Stem cells are biological cells defined by two primary characteristics: the ability to self-renew and the capacity to differentiate, which allows them to mature into specialized cell types like blood, nerve, or muscle cells. This combination of properties makes them tools in regenerative medicine and disease treatment. The therapeutic application of these cells is not a recent development, but rather a field with a history spanning many decades, beginning with the successful replacement of a diseased blood system. Understanding the past uses of stem cells reveals a progression from simple cellular replacement to complex tissue engineering and attempts at organ repair.
Hematopoietic Stem Cell Transplantation
The most established clinical use of stem cells is in the treatment of blood-related disorders, a procedure historically known as a bone marrow transplant. This technique relies on hematopoietic stem cells (HSCs), which are multipotent cells capable of generating all components of the blood and immune system. The medical application of HSCs began in the mid-20th century, with the first successful transplant between identical twins to treat leukemia occurring in 1957, pioneered by physician E. Donnall Thomas.
The procedure is used to treat various malignancies, including leukemias and lymphomas, as well as non-malignant conditions like severe aplastic anemia and certain immune deficiency syndromes. Treatment typically involves ablating the patient’s diseased or dysfunctional bone marrow using high-dose chemotherapy or radiation. Healthy HSCs are then infused into the patient to repopulate the marrow and reconstitute a functional blood and immune system.
Initially, the cells were harvested exclusively from the bone marrow, but advancements led to the collection of HSCs from two other sources. Peripheral blood stem cells, mobilized from the marrow into the bloodstream, now account for the majority of transplants performed globally. Umbilical cord blood also became a viable source of HSCs, offering an alternative for patients who lack a fully matched adult donor. The development of human leukocyte antigen (HLA) matching was a major step forward, allowing researchers to identify suitable donors and significantly reducing the risk of graft-versus-host disease.
Regeneration of Surface Tissues
Stem and progenitor cells have been used for decades to repair and reconstruct surface structures, representing an application focused on localized tissue engineering. A notable historical success is the treatment of severe burns, which involves using epithelial stem cells and progenitors to create new skin. Pioneering work in the mid-1970s demonstrated that a small biopsy of a patient’s skin could be expanded in a laboratory culture to grow large, thin sheets of epidermis.

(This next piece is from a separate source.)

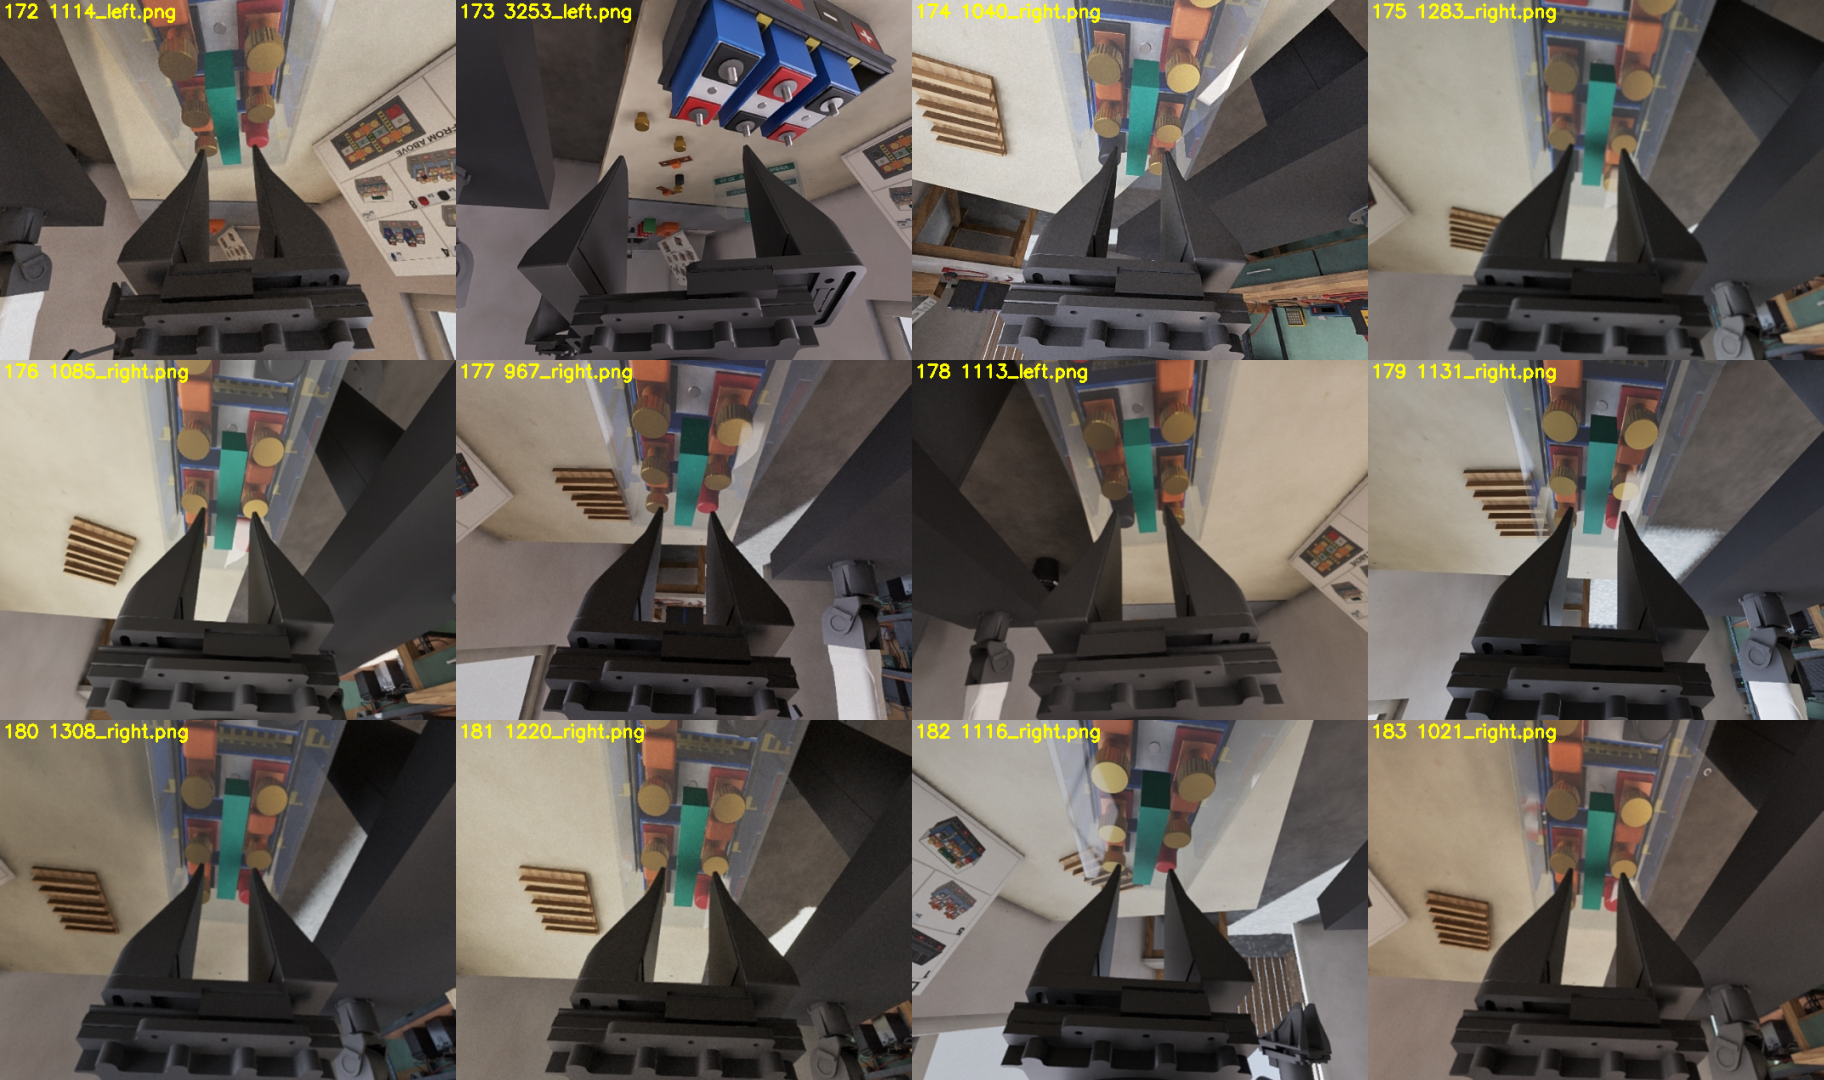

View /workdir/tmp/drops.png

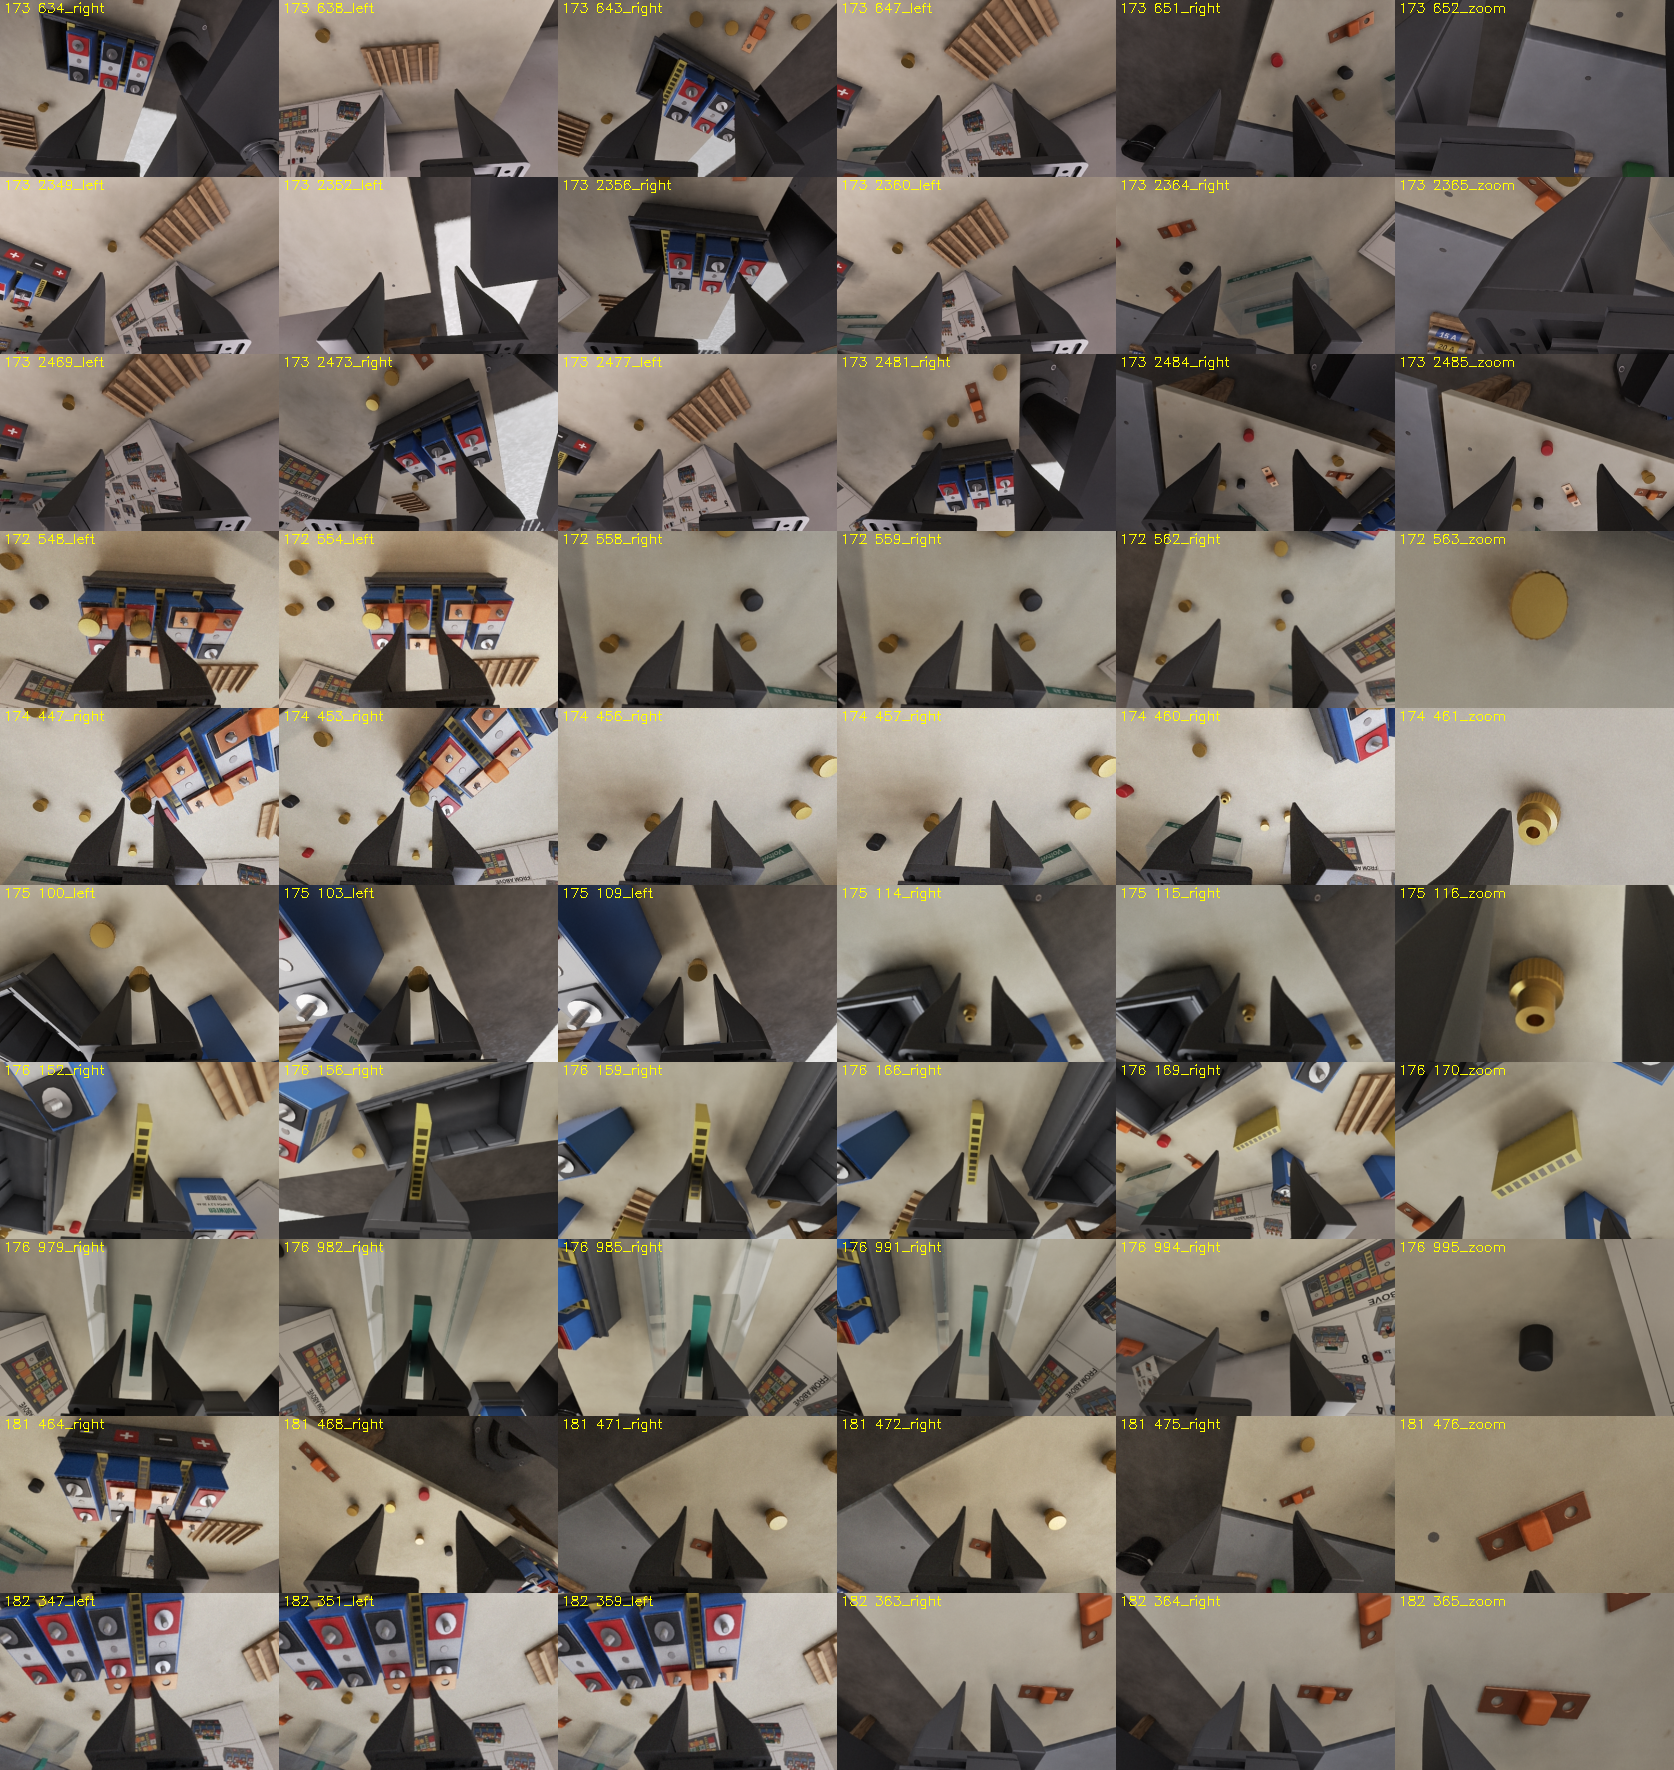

These cultured epidermal autografts (CEA) allowed physicians to treat patients with burns covering a vast percentage of their body surface area, a treatment previously impossible due to the lack of sufficient donor skin. The cells used were the patient’s own, which eliminated the risk of rejection and provided a permanent biological cover for the wound. This approach showed that adult stem cells could be harvested, manipulated ex vivo, and transplanted to restore a complex tissue structure.
Another successful application involves restoring the surface of the eye following chemical or thermal injury. The cornea’s transparent layer is maintained by limbal stem cells (LSCs). When these LSCs are destroyed, limbal stem cell deficiency (LSCD) occurs, leading to chronic inflammation and vision loss. The first clinical procedures involved transplanting an entire piece of healthy limbal tissue from a donor eye. This was later refined in 1997 with the development of Cultivated Limbal Epithelial Transplantation (CLET), a technique where LSCs from a tiny biopsy are grown in culture and then transplanted onto the damaged eye.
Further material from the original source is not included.